The trains allow the avoidance of security, but at least with security there is someone to help. The train station is a different story. You book on a train that is listed as being accessible. It is not. You don't know this until the train arrives and you are faced with two choices, miss the train and figure out a different way to get to the next town, or be physically lifted onto the train, about 5 steps. When you get on the train, putting your luggage up is impossible on your own. Again traveling alone is not recommended. So you bring a friend, who is just there to help you get on the train, not to travel. Unfortunately, while trying to get you situated, the train starts to move; he is stuck on the train and has to pay for a round trip fare to a location he did not want to visit. At least you have him for the other scary part, trying to get off.
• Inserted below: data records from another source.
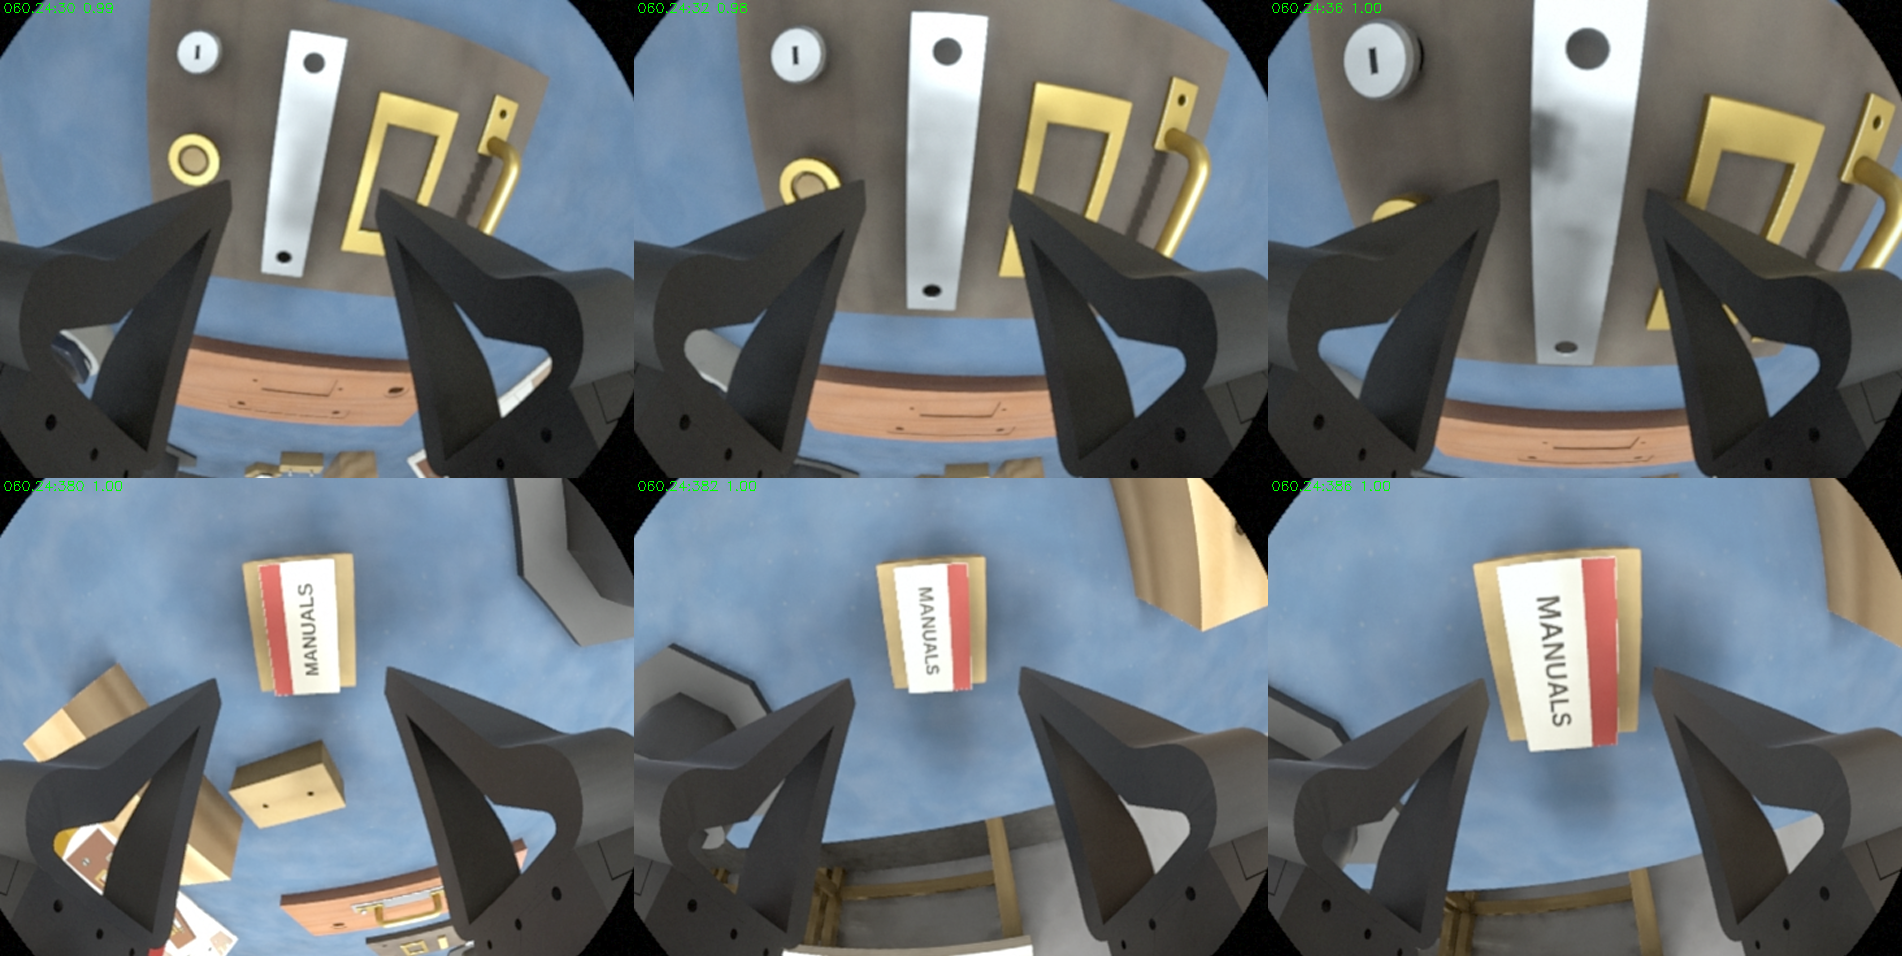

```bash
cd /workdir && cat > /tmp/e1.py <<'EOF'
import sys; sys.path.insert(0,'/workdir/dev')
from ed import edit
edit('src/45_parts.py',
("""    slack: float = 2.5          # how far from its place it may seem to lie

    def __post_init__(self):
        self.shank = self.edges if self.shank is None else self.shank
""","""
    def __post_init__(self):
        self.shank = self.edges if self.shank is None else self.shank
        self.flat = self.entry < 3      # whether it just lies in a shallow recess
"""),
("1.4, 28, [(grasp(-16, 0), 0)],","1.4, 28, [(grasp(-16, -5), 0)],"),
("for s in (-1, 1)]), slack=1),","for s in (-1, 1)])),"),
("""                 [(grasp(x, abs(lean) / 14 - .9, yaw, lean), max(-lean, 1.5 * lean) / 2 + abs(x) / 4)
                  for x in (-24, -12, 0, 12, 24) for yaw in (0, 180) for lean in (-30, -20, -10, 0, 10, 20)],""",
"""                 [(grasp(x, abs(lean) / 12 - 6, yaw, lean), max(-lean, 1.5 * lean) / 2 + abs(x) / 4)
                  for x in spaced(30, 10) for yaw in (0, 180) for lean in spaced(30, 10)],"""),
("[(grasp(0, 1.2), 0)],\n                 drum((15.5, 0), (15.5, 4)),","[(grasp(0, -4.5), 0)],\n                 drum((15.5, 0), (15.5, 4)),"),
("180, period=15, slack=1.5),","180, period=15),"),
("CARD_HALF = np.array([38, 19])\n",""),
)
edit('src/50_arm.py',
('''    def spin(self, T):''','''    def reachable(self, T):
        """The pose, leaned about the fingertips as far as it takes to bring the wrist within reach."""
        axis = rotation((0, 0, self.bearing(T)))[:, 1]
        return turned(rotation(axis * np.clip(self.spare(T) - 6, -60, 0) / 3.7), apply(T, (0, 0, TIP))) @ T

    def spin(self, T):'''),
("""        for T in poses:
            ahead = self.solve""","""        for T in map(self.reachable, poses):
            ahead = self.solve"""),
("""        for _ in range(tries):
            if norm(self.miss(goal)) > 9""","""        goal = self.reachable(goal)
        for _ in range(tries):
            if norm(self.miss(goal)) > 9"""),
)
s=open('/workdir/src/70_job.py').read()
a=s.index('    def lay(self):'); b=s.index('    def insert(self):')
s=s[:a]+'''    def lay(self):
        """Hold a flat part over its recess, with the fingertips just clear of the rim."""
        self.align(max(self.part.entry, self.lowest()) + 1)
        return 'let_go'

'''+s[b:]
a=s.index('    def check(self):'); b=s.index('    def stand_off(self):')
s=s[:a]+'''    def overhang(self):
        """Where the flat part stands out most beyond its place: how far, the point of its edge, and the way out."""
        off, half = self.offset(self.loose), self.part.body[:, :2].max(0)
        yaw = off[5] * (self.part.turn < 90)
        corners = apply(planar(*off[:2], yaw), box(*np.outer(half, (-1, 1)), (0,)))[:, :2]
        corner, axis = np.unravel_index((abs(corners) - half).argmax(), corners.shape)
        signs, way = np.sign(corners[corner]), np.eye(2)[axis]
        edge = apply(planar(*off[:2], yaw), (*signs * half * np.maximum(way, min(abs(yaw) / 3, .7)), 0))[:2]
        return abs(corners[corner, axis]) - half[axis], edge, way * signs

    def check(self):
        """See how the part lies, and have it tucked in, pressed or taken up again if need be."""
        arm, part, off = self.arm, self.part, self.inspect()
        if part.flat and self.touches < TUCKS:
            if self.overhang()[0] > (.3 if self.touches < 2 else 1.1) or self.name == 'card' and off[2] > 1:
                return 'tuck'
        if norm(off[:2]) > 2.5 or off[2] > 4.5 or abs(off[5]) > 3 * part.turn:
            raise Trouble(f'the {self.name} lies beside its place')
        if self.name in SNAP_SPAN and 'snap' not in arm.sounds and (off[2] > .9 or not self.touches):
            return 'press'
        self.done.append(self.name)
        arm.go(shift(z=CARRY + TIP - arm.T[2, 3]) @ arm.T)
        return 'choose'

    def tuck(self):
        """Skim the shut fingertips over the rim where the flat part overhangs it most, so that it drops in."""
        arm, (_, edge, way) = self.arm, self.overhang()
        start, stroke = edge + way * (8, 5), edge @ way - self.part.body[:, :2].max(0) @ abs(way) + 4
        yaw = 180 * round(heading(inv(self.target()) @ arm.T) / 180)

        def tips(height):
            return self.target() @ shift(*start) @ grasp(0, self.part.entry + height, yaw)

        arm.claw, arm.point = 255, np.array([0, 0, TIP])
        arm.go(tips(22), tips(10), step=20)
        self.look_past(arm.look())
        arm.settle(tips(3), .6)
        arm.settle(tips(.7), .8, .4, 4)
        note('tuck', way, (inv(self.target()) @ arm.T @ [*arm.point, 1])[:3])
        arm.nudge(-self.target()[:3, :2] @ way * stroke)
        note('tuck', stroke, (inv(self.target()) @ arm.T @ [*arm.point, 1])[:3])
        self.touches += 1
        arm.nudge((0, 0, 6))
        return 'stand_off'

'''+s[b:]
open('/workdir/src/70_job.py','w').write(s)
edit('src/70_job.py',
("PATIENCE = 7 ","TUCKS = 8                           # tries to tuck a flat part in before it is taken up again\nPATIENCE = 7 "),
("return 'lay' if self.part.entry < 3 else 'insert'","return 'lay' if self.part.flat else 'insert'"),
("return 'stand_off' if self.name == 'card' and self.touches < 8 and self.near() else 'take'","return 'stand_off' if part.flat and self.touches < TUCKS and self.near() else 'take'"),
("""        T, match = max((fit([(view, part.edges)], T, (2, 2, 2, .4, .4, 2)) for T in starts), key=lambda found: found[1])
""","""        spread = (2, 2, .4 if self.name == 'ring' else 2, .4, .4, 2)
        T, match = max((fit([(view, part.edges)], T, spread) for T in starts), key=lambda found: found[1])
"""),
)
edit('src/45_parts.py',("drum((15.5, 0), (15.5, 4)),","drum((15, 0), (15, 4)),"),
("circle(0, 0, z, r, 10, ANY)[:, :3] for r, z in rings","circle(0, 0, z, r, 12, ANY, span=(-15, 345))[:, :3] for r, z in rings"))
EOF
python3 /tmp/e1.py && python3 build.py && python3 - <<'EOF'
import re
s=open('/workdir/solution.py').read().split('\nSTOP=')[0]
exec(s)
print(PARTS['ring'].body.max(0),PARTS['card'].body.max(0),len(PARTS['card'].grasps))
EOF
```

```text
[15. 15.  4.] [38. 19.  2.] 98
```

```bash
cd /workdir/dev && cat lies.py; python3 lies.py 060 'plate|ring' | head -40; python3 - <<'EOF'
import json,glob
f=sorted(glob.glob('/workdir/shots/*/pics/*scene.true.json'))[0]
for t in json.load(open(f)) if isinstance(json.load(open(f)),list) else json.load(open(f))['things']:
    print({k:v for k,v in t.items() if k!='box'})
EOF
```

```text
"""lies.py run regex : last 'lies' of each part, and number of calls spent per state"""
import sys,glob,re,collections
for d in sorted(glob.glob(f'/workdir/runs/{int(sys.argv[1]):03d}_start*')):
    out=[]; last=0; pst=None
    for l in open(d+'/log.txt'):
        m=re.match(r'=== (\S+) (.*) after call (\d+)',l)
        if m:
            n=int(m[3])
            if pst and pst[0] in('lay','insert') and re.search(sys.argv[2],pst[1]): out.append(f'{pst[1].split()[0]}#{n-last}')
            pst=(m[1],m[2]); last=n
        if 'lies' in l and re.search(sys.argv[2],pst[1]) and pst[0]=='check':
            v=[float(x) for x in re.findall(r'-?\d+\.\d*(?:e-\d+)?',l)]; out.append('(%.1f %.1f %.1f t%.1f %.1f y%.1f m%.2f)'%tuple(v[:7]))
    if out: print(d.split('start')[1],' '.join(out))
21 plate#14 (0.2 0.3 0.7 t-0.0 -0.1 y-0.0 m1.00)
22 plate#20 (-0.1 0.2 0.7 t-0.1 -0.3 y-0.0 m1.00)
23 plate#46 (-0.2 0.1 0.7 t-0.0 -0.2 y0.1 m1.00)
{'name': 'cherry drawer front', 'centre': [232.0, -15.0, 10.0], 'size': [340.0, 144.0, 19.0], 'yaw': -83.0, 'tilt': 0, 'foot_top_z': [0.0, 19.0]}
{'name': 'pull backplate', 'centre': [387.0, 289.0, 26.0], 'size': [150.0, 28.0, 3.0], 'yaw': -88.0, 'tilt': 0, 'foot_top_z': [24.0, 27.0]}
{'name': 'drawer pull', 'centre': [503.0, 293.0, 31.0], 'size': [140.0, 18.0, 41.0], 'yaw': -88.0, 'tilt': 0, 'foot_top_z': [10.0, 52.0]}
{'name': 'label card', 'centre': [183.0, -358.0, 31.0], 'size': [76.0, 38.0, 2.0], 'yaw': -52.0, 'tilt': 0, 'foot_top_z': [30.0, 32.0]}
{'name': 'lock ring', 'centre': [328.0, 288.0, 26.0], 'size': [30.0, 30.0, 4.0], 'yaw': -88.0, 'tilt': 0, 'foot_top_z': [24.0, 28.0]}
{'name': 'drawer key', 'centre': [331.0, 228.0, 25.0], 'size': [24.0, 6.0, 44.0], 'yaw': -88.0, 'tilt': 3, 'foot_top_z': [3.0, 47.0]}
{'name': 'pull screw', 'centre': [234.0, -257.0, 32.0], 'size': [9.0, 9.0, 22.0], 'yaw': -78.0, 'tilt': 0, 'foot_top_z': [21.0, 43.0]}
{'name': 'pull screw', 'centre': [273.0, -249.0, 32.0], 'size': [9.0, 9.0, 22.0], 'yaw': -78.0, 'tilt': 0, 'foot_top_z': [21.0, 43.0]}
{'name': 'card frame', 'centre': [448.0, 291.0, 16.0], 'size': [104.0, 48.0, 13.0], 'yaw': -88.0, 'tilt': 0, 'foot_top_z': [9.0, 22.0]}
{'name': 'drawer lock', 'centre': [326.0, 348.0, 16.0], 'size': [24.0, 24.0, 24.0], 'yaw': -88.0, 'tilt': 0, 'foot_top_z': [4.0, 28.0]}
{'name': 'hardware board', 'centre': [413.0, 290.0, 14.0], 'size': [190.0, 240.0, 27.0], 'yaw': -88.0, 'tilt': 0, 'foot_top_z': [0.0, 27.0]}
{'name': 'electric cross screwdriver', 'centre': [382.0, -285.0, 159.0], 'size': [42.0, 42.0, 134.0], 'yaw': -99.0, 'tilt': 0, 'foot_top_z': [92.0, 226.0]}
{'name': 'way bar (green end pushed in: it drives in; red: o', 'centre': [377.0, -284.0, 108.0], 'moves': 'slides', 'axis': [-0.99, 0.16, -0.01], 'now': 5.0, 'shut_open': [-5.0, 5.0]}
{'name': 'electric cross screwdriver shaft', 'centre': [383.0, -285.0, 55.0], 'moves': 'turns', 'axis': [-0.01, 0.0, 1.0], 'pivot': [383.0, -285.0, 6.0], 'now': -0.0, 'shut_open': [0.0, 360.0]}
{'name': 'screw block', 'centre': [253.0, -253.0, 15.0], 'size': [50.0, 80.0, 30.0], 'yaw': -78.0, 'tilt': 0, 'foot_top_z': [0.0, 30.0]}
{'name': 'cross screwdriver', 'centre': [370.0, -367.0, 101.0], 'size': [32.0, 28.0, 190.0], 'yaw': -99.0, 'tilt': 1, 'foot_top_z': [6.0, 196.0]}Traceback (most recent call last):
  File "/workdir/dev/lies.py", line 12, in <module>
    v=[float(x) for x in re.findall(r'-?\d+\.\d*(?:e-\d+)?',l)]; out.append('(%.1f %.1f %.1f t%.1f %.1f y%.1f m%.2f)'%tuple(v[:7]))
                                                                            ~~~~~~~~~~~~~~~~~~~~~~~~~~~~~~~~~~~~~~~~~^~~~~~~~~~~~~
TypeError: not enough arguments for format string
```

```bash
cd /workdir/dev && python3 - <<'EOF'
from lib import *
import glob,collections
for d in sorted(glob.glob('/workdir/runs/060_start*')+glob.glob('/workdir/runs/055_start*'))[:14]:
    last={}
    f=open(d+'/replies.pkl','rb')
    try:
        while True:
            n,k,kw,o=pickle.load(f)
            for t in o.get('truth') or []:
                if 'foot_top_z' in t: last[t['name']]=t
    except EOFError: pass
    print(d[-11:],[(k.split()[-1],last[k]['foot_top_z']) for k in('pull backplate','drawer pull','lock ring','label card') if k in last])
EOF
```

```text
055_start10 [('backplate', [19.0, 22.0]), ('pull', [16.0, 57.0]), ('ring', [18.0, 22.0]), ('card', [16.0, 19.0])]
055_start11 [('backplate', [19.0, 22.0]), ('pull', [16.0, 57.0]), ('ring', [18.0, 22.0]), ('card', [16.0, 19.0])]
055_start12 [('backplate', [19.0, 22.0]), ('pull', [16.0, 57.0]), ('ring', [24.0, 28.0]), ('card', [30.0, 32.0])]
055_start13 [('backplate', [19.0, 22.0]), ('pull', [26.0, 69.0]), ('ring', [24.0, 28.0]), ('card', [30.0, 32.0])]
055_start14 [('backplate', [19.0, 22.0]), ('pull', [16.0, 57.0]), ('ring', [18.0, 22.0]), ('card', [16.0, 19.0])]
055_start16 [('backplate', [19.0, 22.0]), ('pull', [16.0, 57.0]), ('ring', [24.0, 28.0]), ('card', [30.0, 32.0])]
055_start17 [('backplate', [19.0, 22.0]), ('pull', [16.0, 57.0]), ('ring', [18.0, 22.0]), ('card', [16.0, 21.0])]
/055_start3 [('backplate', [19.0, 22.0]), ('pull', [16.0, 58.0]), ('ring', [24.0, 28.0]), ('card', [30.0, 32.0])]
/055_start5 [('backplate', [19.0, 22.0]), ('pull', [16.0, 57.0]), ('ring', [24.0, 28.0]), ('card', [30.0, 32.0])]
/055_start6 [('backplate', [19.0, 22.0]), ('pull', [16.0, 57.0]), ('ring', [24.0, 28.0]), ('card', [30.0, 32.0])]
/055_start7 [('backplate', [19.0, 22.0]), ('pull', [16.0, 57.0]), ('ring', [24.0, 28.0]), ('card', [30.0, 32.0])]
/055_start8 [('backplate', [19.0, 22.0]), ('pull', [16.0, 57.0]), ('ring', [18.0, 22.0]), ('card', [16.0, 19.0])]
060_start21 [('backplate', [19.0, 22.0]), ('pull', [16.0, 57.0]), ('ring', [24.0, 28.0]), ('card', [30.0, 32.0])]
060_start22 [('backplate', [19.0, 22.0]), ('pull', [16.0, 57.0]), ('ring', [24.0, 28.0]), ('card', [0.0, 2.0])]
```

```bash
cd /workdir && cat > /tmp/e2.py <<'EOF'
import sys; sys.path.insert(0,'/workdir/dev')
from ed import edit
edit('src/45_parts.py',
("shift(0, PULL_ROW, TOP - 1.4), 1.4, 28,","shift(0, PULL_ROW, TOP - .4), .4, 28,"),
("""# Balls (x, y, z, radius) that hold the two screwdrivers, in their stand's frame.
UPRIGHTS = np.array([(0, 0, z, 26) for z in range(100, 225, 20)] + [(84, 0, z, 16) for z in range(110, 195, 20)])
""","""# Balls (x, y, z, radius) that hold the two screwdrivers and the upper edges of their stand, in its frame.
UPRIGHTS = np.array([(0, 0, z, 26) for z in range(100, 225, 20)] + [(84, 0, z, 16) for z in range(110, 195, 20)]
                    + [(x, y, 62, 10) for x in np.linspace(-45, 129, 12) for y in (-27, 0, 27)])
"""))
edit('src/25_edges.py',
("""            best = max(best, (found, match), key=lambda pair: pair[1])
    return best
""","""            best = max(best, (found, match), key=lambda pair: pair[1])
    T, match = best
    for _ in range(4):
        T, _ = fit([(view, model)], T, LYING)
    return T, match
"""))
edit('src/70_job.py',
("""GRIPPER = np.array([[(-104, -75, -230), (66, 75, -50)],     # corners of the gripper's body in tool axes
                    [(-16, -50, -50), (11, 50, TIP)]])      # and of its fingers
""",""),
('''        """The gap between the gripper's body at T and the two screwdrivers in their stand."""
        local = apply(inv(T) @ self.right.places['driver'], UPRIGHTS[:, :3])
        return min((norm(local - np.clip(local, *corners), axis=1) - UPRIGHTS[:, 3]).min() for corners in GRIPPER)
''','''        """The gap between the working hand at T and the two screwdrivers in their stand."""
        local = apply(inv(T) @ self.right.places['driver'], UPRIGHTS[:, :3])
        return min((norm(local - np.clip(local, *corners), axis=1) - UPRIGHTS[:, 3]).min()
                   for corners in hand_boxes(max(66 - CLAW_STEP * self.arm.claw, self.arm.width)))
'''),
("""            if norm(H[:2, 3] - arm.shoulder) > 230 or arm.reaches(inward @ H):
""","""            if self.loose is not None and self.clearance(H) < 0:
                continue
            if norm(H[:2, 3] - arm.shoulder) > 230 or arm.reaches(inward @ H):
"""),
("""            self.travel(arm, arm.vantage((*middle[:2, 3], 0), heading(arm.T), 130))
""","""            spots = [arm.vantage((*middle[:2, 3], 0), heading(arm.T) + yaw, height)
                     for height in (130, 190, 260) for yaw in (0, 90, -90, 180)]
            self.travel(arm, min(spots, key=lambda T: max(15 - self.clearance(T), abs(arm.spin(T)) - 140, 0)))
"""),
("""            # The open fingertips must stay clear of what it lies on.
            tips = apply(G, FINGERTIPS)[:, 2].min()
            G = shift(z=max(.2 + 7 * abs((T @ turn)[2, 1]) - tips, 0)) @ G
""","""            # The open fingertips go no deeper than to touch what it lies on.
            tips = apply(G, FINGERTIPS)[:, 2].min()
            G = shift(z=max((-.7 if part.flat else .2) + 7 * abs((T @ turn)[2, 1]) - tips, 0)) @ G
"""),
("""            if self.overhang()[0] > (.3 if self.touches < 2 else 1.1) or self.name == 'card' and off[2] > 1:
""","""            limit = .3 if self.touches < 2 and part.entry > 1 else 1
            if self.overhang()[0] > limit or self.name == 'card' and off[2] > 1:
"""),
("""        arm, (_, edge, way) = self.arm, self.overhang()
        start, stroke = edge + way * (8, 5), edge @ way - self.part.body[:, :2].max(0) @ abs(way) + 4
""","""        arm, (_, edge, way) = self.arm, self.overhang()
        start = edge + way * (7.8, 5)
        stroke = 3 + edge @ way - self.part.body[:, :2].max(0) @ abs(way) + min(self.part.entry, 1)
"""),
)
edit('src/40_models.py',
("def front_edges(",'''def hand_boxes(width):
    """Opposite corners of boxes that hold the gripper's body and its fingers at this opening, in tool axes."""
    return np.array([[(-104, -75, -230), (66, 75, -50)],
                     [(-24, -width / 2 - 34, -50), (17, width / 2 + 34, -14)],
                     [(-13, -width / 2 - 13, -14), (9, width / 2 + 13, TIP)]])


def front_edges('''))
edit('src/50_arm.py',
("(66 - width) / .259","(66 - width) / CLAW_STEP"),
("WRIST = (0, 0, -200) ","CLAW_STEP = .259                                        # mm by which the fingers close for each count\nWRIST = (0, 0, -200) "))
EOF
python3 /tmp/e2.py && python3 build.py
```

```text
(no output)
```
Oh the Places You Won't Go
The other small matter from the trip is all the places you can't see - the wonderfully inaccessible churches, bars, restaurants, and research labs. Yes, research labs meant to study ways to improve the lives of individuals with disabilities. The planned walk across campus that is nearly impossible because of uneven pavement or steep hills, to a building where you have to go in the back door because it is the only entrance with a ramp. It has been a long day, the hotel room calls you. An accessible room? Perhaps. Then there is you night time routine, which takes longer than your non-disabled peers. Your day, already lengthened by the extra time at the airport, just got a bit longer. All the time, the one constant is the need to ask others for help.
Everything discussed above happened on our trip every day. Many other inconveniences, scary moments, and inaccessible locations are not included. Could we have avoided this with great planning? Some of it, but not most. This is not the fault of the person with a disability. His or her ability to travel as freely as the rest of the group is restricted because society has not taken the steps to ensure equal access. Without the kindness of strangers and friends, the trip would not have been possible and many of the obstacles could not have been surmounted.
Now imagine that the goals of all the researchers we met have been achieved. Movement, the way you interact with the environment, is not restricted. Either technology has allowed for further healing, you have technology that replaces the function you have lost, or society has removed the barriers. Either way it's a great trip.